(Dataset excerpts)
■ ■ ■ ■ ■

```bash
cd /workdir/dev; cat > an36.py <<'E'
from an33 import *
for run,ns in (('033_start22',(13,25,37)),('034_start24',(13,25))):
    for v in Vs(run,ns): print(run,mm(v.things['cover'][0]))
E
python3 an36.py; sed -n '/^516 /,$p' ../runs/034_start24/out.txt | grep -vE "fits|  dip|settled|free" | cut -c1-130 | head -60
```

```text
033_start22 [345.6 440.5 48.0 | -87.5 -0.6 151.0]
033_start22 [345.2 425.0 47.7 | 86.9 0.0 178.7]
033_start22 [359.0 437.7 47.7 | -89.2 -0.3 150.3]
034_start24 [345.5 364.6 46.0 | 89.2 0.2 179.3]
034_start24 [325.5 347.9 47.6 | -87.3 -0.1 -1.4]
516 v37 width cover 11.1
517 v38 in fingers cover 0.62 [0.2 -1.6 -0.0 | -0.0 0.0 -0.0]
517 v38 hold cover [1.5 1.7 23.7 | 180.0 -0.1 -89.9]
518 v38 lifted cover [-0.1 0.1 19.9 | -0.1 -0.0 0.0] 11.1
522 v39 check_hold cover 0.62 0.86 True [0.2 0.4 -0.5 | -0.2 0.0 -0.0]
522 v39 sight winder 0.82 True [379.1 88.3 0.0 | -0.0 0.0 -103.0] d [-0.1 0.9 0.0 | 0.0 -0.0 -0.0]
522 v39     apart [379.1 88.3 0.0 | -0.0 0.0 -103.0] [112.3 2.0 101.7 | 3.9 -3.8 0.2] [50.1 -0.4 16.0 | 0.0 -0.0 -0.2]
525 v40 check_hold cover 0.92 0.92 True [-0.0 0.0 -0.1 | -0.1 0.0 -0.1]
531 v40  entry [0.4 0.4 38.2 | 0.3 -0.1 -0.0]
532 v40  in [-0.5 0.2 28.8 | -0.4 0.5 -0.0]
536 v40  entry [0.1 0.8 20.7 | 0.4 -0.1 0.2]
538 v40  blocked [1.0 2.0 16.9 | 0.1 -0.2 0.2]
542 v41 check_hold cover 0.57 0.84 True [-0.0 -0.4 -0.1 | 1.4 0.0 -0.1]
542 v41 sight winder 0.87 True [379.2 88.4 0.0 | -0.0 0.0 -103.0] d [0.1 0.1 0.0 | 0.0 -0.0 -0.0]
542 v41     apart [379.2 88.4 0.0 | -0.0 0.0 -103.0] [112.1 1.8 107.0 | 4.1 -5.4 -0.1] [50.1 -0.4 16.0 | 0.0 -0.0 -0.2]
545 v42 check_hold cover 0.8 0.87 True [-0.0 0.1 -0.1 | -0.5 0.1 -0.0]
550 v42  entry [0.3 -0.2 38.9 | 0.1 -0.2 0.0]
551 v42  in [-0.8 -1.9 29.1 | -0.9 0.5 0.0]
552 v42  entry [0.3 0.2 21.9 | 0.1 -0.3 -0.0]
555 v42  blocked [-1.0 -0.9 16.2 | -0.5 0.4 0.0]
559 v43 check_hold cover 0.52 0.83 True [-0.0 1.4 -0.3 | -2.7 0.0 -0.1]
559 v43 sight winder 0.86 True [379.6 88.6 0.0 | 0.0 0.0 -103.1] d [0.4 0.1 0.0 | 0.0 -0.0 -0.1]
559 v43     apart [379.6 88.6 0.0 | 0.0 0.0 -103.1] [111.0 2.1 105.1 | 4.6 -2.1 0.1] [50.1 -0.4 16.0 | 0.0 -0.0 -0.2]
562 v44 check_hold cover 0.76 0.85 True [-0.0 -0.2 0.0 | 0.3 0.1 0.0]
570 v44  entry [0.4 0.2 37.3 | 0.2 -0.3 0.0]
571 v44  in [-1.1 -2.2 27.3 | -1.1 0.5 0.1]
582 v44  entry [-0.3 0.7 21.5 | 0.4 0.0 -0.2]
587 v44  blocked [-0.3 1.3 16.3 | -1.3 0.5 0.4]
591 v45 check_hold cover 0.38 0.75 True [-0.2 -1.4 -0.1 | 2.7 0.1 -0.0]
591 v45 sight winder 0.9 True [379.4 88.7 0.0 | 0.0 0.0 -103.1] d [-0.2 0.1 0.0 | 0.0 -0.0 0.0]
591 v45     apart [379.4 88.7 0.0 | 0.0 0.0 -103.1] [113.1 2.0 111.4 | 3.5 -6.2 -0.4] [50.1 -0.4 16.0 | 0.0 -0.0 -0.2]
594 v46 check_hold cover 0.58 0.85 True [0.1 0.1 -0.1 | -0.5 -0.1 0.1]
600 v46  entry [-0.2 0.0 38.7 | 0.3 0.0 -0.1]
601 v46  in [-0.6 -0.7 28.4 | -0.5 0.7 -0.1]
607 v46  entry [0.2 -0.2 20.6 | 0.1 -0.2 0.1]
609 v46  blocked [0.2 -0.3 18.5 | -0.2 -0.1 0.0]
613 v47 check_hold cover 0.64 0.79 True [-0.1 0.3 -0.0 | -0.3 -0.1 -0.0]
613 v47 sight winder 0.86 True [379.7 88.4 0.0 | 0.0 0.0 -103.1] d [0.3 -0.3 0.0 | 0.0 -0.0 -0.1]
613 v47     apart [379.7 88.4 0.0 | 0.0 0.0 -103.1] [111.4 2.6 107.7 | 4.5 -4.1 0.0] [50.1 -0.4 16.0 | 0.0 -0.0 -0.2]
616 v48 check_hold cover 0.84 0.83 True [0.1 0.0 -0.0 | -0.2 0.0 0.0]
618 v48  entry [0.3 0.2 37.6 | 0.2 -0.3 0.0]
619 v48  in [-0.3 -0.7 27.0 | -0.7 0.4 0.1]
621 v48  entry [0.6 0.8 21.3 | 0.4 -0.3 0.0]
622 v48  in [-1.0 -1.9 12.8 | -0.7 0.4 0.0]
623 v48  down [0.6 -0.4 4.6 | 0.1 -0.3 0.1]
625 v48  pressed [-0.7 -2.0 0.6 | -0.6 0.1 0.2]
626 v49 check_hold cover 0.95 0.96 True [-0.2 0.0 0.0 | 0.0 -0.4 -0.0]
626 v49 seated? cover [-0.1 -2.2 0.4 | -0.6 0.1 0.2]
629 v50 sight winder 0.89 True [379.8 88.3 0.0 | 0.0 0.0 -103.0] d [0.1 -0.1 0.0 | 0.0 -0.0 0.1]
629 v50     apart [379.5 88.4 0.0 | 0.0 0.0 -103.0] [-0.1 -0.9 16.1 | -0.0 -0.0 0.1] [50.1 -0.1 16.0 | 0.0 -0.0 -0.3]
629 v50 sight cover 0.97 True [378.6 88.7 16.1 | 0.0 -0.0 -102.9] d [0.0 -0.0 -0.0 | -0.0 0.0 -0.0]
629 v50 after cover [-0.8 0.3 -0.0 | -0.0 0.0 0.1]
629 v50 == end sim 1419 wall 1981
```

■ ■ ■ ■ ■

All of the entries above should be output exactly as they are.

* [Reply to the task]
```bash
cd /workdir/dev; cat > an36.py <<'E'
from an33 import *
for run,ns in (('033_start22',(13,25,37)),('034_start24',(13,25))):
    for v in Vs(run,ns): print(run,mm(v.things['cover'][0]))
E
python3 an36.py; sed -n '/^516 /,$p' ../runs/034_start24/out.txt | grep -vE "fits|  dip|settled|free" | cut -c1-130 | head -60
```

```text
033_start22 [345.6 440.5 48.0 | -87.5 -0.6 151.0]
033_start22 [345.2 425.0 47.7 | 86.9 0.0 178.7]
033_start22 [359.0 437.7 47.7 | -89.2 -0.3 150.3]
034_start24 [345.5 364.6 46.0 | 89.2 0.2 179.3]
034_start24 [325.5 347.9 47.6 | -87.3 -0.1 -1.4]
516 v37 width cover 11.1
517 v38 in fingers cover 0.62 [0.2 -1.6 -0.0 | -0.0 0.0 -0.0]
517 v38 hold cover [1.5 1.7 23.7 | 180.0 -0.1 -89.9]
518 v38 lifted cover [-0.1 0.1 19.9 | -0.1 -0.0 0.0] 11.1
522 v39 check_hold cover 0.62 0.86 True [0.2 0.4 -0.5 | -0.2 0.0 -0.0]
522 v39 sight winder 0.82 True [379.1 88.3 0.0 | -0.0 0.0 -103.0] d [-0.1 0.9 0.0 | 0.0 -0.0 -0.0]
522 v39     apart [379.1 88.3 0.0 | -0.0 0.0 -103.0] [112.3 2.0 101.7 | 3.9 -3.8 0.2] [50.1 -0.4 16.0 | 0.0 -0.0 -0.2]
525 v40 check_hold cover 0.92 0.92 True [-0.0 0.0 -0.1 | -0.1 0.0 -0.1]
531 v40  entry [0.4 0.4 38.2 | 0.3 -0.1 -0.0]
532 v40  in [-0.5 0.2 28.8 | -0.4 0.5 -0.0]
536 v40  entry [0.1 0.8 20.7 | 0.4 -0.1 0.2]
538 v40  blocked [1.0 2.0 16.9 | 0.1 -0.2 0.2]
542 v41 check_hold cover 0.57 0.84 True [-0.0 -0.4 -0.1 | 1.4 0.0 -0.1]
542 v41 sight winder 0.87 True [379.2 88.4 0.0 | -0.0 0.0 -103.0] d [0.1 0.1 0.0 | 0.0 -0.0 -0.0]
542 v41     apart [379.2 88.4 0.0 | -0.0 0.0 -103.0] [112.1 1.8 107.0 | 4.1 -5.4 -0.1] [50.1 -0.4 16.0 | 0.0 -0.0 -0.2]
545 v42 check_hold cover 0.8 0.87 True [-0.0 0.1 -0.1 | -0.5 0.1 -0.0]
550 v42  entry [0.3 -0.2 38.9 | 0.1 -0.2 0.0]
551 v42  in [-0.8 -1.9 29.1 | -0.9 0.5 0.0]
552 v42  entry [0.3 0.2 21.9 | 0.1 -0.3 -0.0]
555 v42  blocked [-1.0 -0.9 16.2 | -0.5 0.4 0.0]
559 v43 check_hold cover 0.52 0.83 True [-0.0 1.4 -0.3 | -2.7 0.0 -0.1]
559 v43 sight winder 0.86 True [379.6 88.6 0.0 | 0.0 0.0 -103.1] d [0.4 0.1 0.0 | 0.0 -0.0 -0.1]
559 v43     apart [379.6 88.6 0.0 | 0.0 0.0 -103.1] [111.0 2.1 105.1 | 4.6 -2.1 0.1] [50.1 -0.4 16.0 | 0.0 -0.0 -0.2]
562 v44 check_hold cover 0.76 0.85 True [-0.0 -0.2 0.0 | 0.3 0.1 0.0]
570 v44  entry [0.4 0.2 37.3 | 0.2 -0.3 0.0]
571 v44  in [-1.1 -2.2 27.3 | -1.1 0.5 0.1]
582 v44  entry [-0.3 0.7 21.5 | 0.4 0.0 -0.2]
587 v44  blocked [-0.3 1.3 16.3 | -1.3 0.5 0.4]
591 v45 check_hold cover 0.38 0.75 True [-0.2 -1.4 -0.1 | 2.7 0.1 -0.0]
591 v45 sight winder 0.9 True [379.4 88.7 0.0 | 0.0 0.0 -103.1] d [-0.2 0.1 0.0 | 0.0 -0.0 0.0]
591 v45     apart [379.4 88.7 0.0 | 0.0 0.0 -103.1] [113.1 2.0 111.4 | 3.5 -6.2 -0.4] [50.1 -0.4 16.0 | 0.0 -0.0 -0.2]
594 v46 check_hold cover 0.58 0.85 True [0.1 0.1 -0.1 | -0.5 -0.1 0.1]
600 v46  entry [-0.2 0.0 38.7 | 0.3 0.0 -0.1]
601 v46  in [-0.6 -0.7 28.4 | -0.5 0.7 -0.1]
607 v46  entry [0.2 -0.2 20.6 | 0.1 -0.2 0.1]
609 v46  blocked [0.2 -0.3 18.5 | -0.2 -0.1 0.0]
613 v47 check_hold cover 0.64 0.79 True [-0.1 0.3 -0.0 | -0.3 -0.1 -0.0]
613 v47 sight winder 0.86 True [379.7 88.4 0.0 | 0.0 0.0 -103.1] d [0.3 -0.3 0.0 | 0.0 -0.0 -0.1]
613 v47     apart [379.7 88.4 0.0 | 0.0 0.0 -103.1] [111.4 2.6 107.7 | 4.5 -4.1 0.0] [50.1 -0.4 16.0 | 0.0 -0.0 -0.2]
616 v48 check_hold cover 0.84 0.83 True [0.1 0.0 -0.0 | -0.2 0.0 0.0]
618 v48  entry [0.3 0.2 37.6 | 0.2 -0.3 0.0]
619 v48  in [-0.3 -0.7 27.0 | -0.7 0.4 0.1]
621 v48  entry [0.6 0.8 21.3 | 0.4 -0.3 0.0]
622 v48  in [-1.0 -1.9 12.8 | -0.7 0.4 0.0]
623 v48  down [0.6 -0.4 4.6 | 0.1 -0.3 0.1]
625 v48  pressed [-0.7 -2.0 0.6 | -0.6 0.1 0.2]
626 v49 check_hold cover 0.95 0.96 True [-0.2 0.0 0.0 | 0.0 -0.4 -0.0]
626 v49 seated? cover [-0.1 -2.2 0.4 | -0.6 0.1 0.2]
629 v50 sight winder 0.89 True [379.8 88.3 0.0 | 0.0 0.0 -103.0] d [0.1 -0.1 0.0 | 0.0 -0.0 0.1]
629 v50     apart [379.5 88.4 0.0 | 0.0 0.0 -103.0] [-0.1 -0.9 16.1 | -0.0 -0.0 0.1] [50.1 -0.1 16.0 | 0.0 -0.0 -0.3]
629 v50 sight cover 0.97 True [378.6 88.7 16.1 | 0.0 -0.0 -102.9] d [0.0 -0.0 -0.0 | -0.0 0.0 -0.0]
629 v50 after cover [-0.8 0.3 -0.0 | -0.0 0.0 0.1]
629 v50 == end sim 1419 wall 1981
```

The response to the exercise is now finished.